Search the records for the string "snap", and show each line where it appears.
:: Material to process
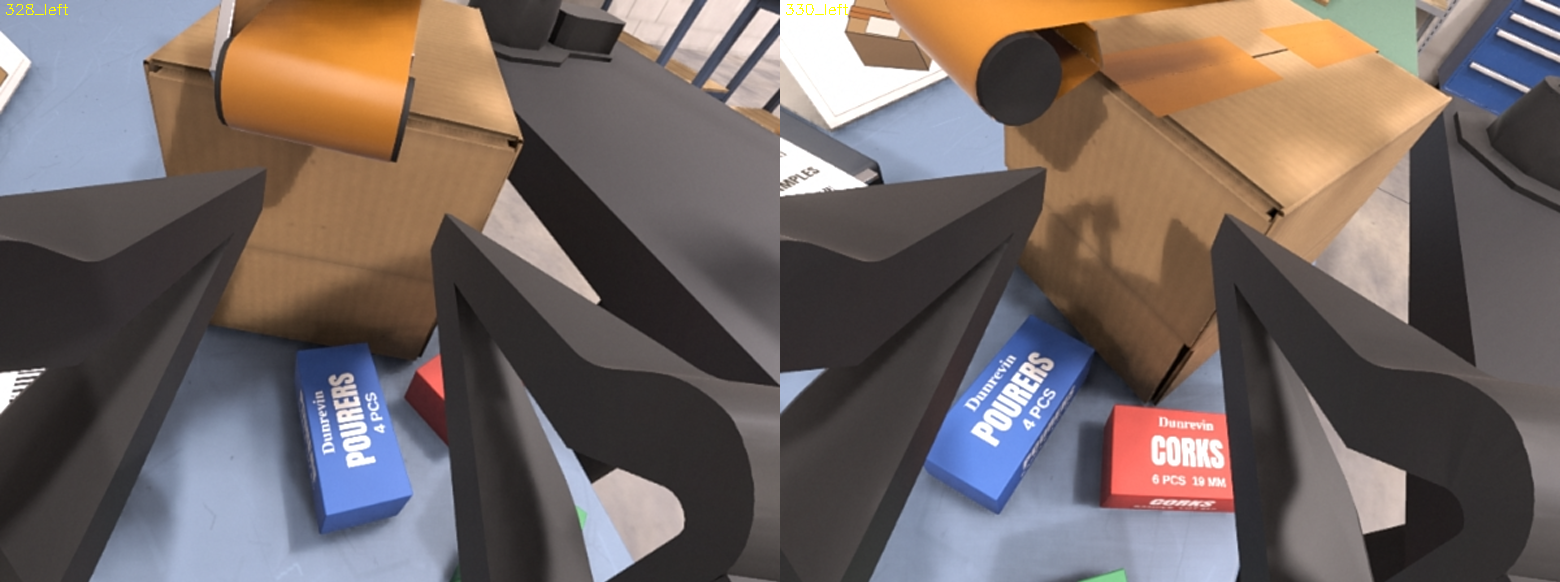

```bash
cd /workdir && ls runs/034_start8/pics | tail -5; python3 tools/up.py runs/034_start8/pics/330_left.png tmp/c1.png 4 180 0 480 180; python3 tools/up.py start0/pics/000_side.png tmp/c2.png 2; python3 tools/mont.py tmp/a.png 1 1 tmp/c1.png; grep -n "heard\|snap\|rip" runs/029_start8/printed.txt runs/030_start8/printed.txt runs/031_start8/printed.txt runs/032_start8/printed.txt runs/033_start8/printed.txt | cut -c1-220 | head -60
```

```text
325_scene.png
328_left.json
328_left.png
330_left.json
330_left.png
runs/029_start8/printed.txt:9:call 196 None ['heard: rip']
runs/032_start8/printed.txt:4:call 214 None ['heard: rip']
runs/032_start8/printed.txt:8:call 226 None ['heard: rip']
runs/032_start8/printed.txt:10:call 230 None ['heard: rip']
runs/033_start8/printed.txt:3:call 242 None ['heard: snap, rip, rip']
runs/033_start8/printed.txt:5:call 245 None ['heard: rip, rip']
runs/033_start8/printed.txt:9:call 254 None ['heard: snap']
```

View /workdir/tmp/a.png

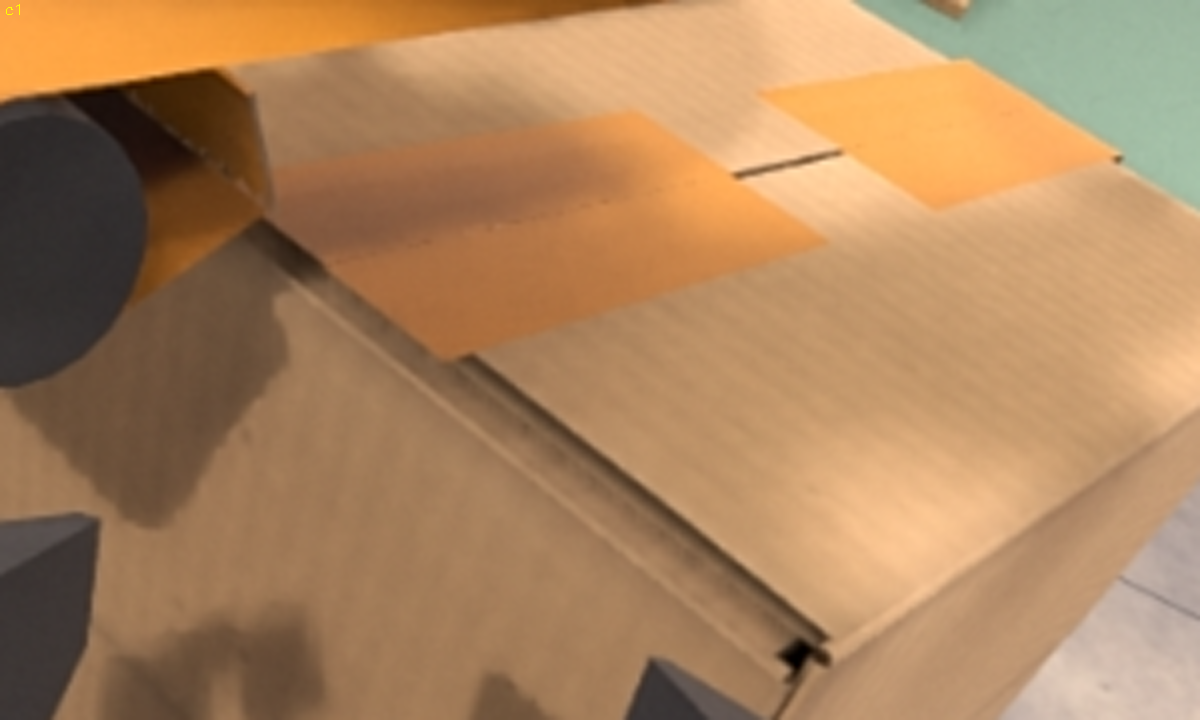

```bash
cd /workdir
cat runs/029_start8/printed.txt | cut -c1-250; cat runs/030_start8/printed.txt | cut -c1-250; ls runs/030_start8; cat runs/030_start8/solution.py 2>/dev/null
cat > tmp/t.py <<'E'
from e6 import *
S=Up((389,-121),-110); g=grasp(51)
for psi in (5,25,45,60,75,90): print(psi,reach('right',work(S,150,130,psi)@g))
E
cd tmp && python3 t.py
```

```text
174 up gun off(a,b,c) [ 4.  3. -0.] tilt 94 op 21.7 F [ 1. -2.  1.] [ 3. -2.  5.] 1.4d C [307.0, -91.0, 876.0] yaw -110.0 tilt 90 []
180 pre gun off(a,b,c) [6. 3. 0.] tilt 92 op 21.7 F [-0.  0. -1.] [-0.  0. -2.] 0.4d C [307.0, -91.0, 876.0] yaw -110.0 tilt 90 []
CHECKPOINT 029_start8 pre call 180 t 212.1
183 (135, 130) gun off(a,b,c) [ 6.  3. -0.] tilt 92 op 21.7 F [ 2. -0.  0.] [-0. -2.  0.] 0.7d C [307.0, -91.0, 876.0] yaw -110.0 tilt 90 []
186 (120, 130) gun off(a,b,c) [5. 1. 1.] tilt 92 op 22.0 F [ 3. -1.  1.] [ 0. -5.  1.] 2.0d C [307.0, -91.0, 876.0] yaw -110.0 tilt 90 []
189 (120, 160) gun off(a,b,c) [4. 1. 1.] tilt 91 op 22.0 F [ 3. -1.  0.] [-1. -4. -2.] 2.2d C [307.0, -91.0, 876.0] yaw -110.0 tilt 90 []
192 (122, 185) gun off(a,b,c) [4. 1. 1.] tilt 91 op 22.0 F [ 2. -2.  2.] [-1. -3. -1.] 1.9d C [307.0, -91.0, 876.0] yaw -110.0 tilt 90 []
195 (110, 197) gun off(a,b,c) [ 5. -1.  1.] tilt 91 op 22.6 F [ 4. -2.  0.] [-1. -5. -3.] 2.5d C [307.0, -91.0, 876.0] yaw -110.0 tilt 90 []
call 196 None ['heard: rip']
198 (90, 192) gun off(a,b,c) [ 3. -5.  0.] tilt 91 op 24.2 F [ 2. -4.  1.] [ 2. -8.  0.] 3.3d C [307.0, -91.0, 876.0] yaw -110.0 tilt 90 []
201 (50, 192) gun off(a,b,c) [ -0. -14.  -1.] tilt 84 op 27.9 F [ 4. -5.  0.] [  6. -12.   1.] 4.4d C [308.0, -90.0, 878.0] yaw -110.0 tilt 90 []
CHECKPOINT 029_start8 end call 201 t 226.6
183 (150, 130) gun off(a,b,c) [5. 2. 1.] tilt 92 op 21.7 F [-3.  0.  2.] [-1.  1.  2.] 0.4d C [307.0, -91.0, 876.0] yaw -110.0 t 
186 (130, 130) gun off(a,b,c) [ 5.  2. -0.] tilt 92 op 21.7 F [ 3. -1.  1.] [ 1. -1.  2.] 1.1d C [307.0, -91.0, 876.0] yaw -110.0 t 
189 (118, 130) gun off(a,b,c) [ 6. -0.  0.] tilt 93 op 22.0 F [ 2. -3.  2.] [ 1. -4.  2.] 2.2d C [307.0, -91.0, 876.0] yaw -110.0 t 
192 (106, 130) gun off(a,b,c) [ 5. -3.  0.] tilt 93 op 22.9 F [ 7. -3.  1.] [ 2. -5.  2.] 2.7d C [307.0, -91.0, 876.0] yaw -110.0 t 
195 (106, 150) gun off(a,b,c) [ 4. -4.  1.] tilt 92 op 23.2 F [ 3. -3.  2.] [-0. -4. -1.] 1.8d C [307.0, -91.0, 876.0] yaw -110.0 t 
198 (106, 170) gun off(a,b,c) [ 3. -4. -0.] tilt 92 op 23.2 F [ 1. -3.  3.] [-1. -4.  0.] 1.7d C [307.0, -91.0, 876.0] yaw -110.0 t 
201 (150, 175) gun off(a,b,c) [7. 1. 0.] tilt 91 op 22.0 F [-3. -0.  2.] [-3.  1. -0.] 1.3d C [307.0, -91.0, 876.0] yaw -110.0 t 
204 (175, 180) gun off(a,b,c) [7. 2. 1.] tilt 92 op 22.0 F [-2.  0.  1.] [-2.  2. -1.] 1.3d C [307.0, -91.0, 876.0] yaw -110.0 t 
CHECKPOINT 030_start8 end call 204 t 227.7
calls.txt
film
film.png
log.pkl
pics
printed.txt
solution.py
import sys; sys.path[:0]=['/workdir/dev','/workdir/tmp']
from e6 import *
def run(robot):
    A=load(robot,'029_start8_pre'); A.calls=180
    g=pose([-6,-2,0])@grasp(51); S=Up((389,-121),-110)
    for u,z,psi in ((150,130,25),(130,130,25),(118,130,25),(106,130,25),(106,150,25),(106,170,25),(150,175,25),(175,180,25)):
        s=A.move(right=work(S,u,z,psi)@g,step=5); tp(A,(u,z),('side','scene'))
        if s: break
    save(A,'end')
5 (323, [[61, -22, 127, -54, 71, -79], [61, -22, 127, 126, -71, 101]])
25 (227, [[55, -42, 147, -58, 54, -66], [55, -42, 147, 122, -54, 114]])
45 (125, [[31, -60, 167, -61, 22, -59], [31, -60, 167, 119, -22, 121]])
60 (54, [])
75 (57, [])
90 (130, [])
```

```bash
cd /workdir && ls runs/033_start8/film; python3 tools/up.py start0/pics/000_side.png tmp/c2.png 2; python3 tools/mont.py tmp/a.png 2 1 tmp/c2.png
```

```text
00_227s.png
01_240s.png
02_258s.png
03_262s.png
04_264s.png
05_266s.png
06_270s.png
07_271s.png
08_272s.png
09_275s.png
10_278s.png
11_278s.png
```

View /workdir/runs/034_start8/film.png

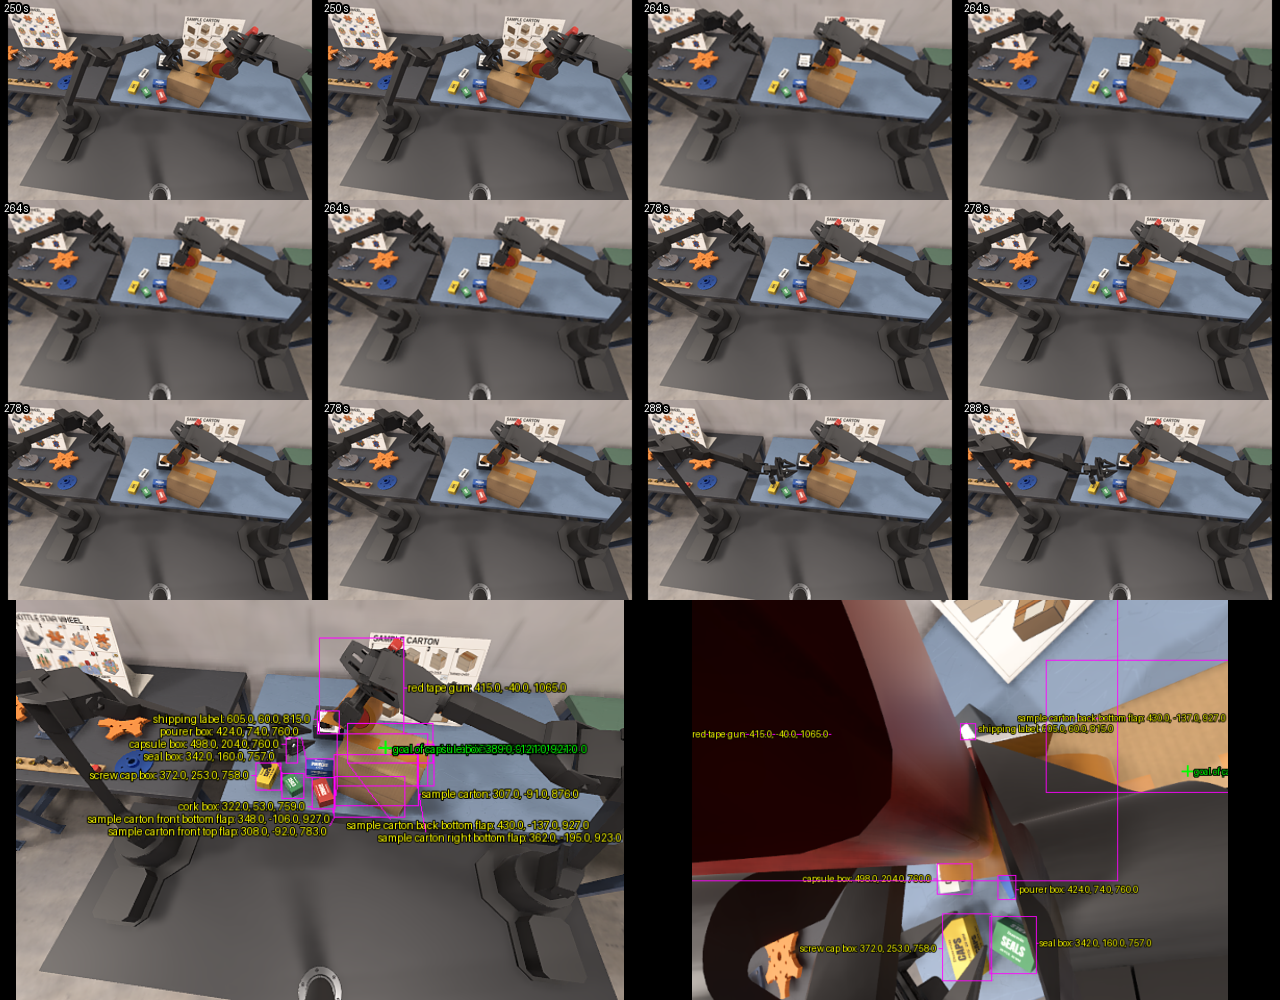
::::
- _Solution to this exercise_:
cd /workdir && ls runs/034_start8/pics | tail -5; python3 tools/up.py runs/034_start8/pics/330_left.png tmp/c1.png 4 180 0 480 180; python3 tools/up.py start0/pics/000_side.png tmp/c2.png 2; python3 tools/mont.py tmp/a.png 1 1 tmp/c1.png; grep -n "heard\|snap\|rip" runs/029_start8/printed.txt runs/030_start8/printed.txt runs/031_start8/printed.txt runs/032_start8/printed.txt runs/033_start8/printed.txt | cut -c1-220 | head -60
runs/033_start8/printed.txt:3:call 242 None ['heard: snap, rip, rip']
runs/033_start8/printed.txt:9:call 254 None ['heard: snap']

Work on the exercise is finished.